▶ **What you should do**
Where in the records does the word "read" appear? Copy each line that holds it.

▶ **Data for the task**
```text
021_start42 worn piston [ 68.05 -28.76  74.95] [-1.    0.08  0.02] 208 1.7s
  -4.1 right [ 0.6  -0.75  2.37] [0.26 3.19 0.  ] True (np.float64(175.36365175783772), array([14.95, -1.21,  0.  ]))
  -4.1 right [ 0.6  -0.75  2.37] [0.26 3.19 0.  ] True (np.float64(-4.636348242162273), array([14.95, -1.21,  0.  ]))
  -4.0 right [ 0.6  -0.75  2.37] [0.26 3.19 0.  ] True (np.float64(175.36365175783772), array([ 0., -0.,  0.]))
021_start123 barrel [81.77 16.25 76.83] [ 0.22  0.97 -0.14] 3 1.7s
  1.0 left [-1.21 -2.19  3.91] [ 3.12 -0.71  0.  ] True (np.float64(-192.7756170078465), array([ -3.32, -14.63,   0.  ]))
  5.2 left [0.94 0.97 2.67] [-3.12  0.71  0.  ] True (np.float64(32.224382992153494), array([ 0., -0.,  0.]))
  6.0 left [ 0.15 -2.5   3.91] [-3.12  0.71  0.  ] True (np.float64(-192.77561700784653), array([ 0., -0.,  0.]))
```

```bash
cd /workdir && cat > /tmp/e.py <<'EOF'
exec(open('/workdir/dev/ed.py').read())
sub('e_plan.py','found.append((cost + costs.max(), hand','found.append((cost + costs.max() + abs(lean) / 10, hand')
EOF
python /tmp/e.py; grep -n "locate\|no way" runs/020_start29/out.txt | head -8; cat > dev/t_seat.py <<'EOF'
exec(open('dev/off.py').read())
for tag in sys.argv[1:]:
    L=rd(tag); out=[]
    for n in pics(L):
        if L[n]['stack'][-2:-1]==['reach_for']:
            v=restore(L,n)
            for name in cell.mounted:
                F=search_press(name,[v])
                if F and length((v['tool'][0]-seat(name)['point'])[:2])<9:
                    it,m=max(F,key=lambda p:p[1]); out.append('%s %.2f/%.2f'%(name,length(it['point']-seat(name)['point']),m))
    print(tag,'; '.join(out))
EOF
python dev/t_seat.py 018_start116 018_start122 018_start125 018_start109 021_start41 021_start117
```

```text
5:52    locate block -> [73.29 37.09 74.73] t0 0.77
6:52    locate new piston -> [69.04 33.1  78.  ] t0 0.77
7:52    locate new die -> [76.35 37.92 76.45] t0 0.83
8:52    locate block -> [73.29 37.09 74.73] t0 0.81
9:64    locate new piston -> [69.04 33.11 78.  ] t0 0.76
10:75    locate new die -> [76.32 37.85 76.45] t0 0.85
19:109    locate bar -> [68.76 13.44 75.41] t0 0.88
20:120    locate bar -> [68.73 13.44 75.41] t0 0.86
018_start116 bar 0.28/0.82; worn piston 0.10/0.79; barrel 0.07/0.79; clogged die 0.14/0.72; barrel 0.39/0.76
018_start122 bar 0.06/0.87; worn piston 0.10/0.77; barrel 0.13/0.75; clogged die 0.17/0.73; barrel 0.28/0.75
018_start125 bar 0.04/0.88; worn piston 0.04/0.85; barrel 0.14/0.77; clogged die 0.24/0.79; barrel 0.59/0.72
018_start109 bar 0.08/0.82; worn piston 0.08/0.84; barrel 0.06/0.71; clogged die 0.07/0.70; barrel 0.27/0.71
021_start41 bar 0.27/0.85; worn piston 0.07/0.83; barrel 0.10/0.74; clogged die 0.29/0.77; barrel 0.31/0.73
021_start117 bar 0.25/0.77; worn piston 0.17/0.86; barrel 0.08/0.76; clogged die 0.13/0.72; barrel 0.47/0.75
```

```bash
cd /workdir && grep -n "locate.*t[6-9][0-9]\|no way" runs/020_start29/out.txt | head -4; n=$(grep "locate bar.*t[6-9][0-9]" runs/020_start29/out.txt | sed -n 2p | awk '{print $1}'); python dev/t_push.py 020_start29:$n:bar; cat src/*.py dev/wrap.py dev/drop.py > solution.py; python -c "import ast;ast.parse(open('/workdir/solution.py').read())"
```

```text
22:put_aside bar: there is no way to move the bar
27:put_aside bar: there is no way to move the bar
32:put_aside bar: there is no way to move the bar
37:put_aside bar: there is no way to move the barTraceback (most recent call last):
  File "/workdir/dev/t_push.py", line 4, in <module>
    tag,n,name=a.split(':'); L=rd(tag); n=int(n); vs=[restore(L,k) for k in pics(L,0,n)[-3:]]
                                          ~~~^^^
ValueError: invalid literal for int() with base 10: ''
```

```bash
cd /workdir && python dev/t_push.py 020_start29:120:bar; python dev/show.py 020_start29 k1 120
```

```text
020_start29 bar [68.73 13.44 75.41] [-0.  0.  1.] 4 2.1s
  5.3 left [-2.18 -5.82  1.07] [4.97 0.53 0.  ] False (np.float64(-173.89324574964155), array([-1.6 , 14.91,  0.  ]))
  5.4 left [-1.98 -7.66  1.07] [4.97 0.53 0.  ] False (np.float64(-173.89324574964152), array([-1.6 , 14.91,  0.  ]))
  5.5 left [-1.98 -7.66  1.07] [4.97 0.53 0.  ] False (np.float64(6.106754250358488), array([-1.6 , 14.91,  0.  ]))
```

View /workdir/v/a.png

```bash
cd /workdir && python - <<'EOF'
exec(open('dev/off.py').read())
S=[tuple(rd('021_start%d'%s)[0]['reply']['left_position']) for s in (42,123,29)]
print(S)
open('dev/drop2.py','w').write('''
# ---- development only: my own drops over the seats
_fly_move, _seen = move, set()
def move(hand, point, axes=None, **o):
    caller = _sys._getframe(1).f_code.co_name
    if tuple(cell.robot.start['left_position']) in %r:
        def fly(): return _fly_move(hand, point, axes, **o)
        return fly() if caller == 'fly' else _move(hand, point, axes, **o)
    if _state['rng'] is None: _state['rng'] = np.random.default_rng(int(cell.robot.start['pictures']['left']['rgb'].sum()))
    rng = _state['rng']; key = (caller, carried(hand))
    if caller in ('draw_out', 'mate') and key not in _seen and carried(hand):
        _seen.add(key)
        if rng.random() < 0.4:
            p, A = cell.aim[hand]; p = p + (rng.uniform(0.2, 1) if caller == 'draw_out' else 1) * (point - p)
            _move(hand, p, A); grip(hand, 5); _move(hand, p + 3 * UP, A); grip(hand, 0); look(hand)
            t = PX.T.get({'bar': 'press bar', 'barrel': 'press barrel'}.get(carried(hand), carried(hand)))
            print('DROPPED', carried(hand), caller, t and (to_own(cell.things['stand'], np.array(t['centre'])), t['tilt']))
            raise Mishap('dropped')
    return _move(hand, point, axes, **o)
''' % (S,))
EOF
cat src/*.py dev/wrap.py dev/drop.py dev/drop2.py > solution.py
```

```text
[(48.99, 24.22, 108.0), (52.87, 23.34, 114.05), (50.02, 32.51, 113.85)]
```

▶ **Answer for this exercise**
exec(open('/workdir/dev/ed.py').read())
exec(open('dev/off.py').read())
cd /workdir && grep -n "locate.*t[6-9][0-9]\|no way" runs/020_start29/out.txt | head -4; n=$(grep "locate bar.*t[6-9][0-9]" runs/020_start29/out.txt | sed -n 2p | awk '{print $1}'); python dev/t_push.py 020_start29:$n:bar; cat src/*.py dev/wrap.py dev/drop.py > solution.py; python -c "import ast;ast.parse(open('/workdir/solution.py').read())"
exec(open('dev/off.py').read())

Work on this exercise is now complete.